Saturday, August 20, 2011

The Irony of Democracy

Years ago when I was a pimple-faced teen, I read a book by Thomas R. Dye and Harmon Zeigler called The Irony of Democracy. There’s no summary online, so this is from memory – and hopefully not a distortion.

The book’s core argument, as I recall, was that "democracy" in the United States was really a consensus of America’s elite – or one faction of that elite. Specifically, (at least in the 1960s) the federal government served the interests of the poor, old, disenfranchised and downtrodden with things like Welfare and Social Security, minimum wage and OSHA laws and various other safety nets and impediments to money power. The huddled masses had little to do with it. Social justice – such as we had -- came from the people in the mansions, not the “People” in the streets. Hence, the “irony” of our nation’s brand of democracy.

Basically, FDR and others like him came to the conclusion that – in a laissez faire set-up, Capitalism would function like a game of Monopoly.

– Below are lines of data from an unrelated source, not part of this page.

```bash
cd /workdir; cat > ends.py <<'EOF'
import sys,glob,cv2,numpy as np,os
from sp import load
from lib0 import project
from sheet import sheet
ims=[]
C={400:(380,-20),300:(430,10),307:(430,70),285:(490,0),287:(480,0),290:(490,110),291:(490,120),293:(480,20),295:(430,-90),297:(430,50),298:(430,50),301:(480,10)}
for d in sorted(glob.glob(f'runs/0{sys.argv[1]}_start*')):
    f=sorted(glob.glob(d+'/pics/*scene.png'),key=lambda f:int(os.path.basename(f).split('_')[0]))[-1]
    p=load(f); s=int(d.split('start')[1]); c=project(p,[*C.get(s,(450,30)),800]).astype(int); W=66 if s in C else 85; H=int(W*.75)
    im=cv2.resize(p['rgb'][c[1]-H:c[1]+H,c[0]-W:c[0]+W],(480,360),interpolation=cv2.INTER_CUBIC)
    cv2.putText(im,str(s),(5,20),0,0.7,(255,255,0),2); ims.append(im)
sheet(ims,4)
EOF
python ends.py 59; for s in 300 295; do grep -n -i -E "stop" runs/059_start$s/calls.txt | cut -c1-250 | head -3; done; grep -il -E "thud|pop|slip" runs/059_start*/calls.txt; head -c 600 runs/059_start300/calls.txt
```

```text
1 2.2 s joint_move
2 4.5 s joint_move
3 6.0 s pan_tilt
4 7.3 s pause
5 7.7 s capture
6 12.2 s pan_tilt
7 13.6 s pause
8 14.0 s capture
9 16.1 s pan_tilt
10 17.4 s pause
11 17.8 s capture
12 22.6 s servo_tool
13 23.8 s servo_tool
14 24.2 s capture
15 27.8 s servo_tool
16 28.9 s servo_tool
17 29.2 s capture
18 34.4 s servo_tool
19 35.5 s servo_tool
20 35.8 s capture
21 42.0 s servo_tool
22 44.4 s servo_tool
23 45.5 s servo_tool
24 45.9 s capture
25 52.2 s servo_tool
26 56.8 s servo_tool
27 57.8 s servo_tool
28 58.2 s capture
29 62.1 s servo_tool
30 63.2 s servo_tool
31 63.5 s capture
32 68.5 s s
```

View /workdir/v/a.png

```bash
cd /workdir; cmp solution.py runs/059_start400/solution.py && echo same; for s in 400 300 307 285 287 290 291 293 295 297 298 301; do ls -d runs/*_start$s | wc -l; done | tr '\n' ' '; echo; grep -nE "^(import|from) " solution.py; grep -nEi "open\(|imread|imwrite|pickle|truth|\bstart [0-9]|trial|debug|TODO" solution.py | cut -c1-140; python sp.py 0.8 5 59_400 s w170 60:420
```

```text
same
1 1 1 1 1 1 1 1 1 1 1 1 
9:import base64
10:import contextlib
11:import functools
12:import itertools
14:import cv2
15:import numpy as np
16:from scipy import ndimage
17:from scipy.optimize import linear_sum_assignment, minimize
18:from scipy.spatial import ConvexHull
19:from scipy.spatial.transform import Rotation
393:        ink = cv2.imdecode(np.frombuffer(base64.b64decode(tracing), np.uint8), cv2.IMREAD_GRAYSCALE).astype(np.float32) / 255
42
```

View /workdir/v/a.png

There’d be a handful of winners and millions of losers. Those losers would ultimately rise up in one big commie revolution. That would be bad. The New Deal and the Great Society would be better. 

Obviously, the authors gave a nod to the fact that one faction of America’s elite has unflinchingly maintained that FDR should burn in hell.

Today, we may be experiencing the evaporation of the elite consensus they were talking about. There’s the occasional George Soros, but not enough to tilt the game anymore.